What are the risks associated with investing in a secondary self-storage market?
Investing in a secondary self-storage market can be risky, as there is often less demand for storage units in these markets. Additionally, there may be fewer resources available to help you manage the property, such as property management companies or financing options. It is also important to consider the competition within the market radius, as a high level of competition can make it difficult to attract new tenants. Lastly, it is important to look at the saturation level of the market, as a market with a per-capita inventory above the U.S. average is usually considered oversupplied, whereas anything below is undersupplied. (https://www.multihousingnews.com/top-5-emerging-self-storage-markets/)
What are the best strategies for investing in a primary self-storage market?
When investing in a primary self-storage market, it's important to consider the local market conditions, competition within the market radius, and the saturation level of the market. It's best to look at these metrics within a 3- to 5-mile radius of a facility. Analyzing the competition in the area can also be helpful to look at the saturation level of the market. The saturation level of an area is measured by the gross square feet of storage space available per person. Currently, the average self-storage inventory per capita across the country is around 7 to 8 net square feet. A market with a per-capita inventory above the U.S. average is usually considered oversupplied, whereas anything below is undersupplied.

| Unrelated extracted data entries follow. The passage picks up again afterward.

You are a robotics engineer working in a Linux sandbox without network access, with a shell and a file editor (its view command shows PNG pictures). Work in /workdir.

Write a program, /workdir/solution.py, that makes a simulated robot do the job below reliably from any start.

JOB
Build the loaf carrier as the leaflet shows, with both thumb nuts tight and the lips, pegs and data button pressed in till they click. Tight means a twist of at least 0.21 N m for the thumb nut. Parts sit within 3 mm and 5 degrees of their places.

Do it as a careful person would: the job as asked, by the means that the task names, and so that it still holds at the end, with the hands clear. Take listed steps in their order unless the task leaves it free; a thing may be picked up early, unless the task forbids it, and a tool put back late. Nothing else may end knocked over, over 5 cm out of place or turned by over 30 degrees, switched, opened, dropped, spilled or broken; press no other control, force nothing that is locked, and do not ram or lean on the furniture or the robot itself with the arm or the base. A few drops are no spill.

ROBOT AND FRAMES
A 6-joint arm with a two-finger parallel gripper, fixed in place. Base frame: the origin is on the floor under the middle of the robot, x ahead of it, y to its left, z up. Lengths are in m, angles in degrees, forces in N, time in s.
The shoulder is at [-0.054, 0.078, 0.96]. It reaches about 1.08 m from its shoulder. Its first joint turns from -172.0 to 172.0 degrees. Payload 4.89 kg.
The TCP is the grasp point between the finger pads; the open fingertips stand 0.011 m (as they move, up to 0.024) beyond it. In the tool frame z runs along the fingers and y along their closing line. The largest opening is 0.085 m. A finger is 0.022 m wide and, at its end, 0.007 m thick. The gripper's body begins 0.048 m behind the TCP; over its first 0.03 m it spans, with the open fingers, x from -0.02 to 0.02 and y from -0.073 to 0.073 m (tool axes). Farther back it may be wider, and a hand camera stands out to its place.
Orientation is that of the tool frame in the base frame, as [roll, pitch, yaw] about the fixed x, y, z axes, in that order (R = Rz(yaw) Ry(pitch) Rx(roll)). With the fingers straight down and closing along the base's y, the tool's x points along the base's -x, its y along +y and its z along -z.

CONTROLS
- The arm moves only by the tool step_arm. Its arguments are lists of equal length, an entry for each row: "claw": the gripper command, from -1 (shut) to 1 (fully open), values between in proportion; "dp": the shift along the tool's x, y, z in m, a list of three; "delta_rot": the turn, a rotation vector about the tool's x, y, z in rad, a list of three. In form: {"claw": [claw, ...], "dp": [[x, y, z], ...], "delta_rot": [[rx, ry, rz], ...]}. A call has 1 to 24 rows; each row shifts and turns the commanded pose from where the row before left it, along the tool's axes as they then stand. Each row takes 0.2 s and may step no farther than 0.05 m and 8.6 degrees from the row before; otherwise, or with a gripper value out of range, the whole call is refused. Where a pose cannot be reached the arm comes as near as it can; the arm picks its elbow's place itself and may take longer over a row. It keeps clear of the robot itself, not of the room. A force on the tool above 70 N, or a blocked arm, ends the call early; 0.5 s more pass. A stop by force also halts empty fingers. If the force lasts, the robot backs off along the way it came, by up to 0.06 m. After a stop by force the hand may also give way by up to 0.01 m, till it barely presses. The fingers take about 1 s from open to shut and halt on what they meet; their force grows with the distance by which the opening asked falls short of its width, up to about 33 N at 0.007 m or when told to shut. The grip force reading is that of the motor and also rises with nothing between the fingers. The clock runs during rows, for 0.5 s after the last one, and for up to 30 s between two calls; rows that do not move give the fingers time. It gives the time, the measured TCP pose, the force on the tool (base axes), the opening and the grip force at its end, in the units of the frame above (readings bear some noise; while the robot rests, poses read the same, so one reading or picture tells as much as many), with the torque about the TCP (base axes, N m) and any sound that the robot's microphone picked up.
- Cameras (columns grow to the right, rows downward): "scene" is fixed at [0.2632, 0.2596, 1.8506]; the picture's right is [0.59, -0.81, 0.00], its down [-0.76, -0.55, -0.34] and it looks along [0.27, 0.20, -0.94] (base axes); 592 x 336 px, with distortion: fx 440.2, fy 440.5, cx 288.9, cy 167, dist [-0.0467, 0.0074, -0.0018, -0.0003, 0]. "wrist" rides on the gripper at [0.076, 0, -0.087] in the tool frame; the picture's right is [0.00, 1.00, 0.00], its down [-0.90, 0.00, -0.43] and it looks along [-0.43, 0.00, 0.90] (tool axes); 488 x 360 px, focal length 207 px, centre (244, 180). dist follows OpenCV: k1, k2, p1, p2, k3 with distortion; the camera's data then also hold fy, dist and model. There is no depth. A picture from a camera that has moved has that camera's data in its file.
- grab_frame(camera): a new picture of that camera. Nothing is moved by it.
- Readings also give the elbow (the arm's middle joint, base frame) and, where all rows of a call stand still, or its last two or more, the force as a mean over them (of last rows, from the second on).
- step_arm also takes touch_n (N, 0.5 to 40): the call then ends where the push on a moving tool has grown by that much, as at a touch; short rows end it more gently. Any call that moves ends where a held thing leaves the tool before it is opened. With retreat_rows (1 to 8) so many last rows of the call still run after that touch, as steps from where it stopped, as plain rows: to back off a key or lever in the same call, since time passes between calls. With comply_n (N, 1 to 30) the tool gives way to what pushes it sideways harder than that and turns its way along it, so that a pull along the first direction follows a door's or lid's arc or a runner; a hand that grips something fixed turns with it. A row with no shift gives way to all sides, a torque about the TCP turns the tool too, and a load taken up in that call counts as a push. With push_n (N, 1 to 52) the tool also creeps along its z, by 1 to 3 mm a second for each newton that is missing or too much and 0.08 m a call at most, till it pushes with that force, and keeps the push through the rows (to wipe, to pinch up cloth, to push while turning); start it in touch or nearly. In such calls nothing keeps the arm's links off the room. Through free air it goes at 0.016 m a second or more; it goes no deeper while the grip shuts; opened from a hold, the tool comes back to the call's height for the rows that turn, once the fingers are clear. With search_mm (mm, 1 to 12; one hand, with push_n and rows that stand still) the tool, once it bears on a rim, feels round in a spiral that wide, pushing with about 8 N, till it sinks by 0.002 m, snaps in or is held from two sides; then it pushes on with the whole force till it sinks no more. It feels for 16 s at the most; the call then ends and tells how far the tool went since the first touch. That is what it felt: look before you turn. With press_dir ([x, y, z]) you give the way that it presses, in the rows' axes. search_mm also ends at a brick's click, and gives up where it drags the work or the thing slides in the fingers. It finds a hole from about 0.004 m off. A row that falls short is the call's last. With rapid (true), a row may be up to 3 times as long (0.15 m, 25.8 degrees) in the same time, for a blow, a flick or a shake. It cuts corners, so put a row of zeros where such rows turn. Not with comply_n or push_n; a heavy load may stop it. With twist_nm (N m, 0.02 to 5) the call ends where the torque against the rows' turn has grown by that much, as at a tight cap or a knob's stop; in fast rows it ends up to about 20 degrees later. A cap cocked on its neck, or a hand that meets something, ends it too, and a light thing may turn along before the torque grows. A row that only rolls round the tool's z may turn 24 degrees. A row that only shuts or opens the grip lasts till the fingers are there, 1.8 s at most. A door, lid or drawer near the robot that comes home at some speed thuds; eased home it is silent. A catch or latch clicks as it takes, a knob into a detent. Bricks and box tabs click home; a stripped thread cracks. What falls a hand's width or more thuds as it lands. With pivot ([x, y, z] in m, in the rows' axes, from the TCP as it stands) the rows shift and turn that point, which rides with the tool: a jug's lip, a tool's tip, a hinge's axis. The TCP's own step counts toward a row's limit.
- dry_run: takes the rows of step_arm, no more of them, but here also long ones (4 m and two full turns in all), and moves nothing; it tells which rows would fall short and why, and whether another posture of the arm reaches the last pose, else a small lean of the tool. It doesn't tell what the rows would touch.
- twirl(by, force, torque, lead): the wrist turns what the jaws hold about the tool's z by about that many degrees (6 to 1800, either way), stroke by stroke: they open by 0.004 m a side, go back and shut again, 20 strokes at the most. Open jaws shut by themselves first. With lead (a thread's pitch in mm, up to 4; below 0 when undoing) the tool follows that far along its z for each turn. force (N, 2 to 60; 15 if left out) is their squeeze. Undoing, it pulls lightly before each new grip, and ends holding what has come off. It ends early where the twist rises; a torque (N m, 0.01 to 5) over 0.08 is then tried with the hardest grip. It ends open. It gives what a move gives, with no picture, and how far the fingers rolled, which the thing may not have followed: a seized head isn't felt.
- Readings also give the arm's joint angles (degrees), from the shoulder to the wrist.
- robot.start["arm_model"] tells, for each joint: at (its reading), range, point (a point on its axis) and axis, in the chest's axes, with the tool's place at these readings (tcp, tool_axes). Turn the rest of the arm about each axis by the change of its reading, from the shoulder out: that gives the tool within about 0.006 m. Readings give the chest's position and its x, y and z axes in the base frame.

It's also important to consider the potential for growth in the area. Look for areas with a growing population and job growth, as well as areas close to university campuses, residential areas, or businesses. These areas are more likely to have a higher demand for self-storage facilities.
Finally, it's important to consider the financing options available for self-storage investments. Many lenders offer loan products specifically designed for self-storage investments, such as bridge loans, permanent loans, and mezzanine loans. These loan products can provide the capital needed to purchase and/or renovate a self-storage facility.
What are the best strategies for investing in a secondary self-storage market?
When investing in a secondary self-storage market, it's important to consider the local market conditions, competition, and saturation level. It's best to look at these metrics within a 3- to 5-mile radius of a facility. Analyzing the competition in the area can also be helpful to look at the saturation level of the market. The saturation level of an area is measured by the gross square feet of storage space available per person. Currently, the average self-storage inventory per capita across the country is around 7 to 8 net square feet.
When investing in a secondary self-storage market, it's important to look for properties that are in an undersupplied market. This means that there is less competition and more potential for growth. Additionally, it's important to look for properties that are in an area with a growing population and job growth. This will help ensure that there is a steady demand for self-storage units.
It's also important to consider the potential for future development in the area. If there are any facilities under construction or in the planning stages, this could affect the value of your property in the future. Lastly, it's important to consider the cost of the property and the potential return on investment. By doing your research and analyzing the market conditions, you can get a better understanding of whether or not buying a particular property would make sense.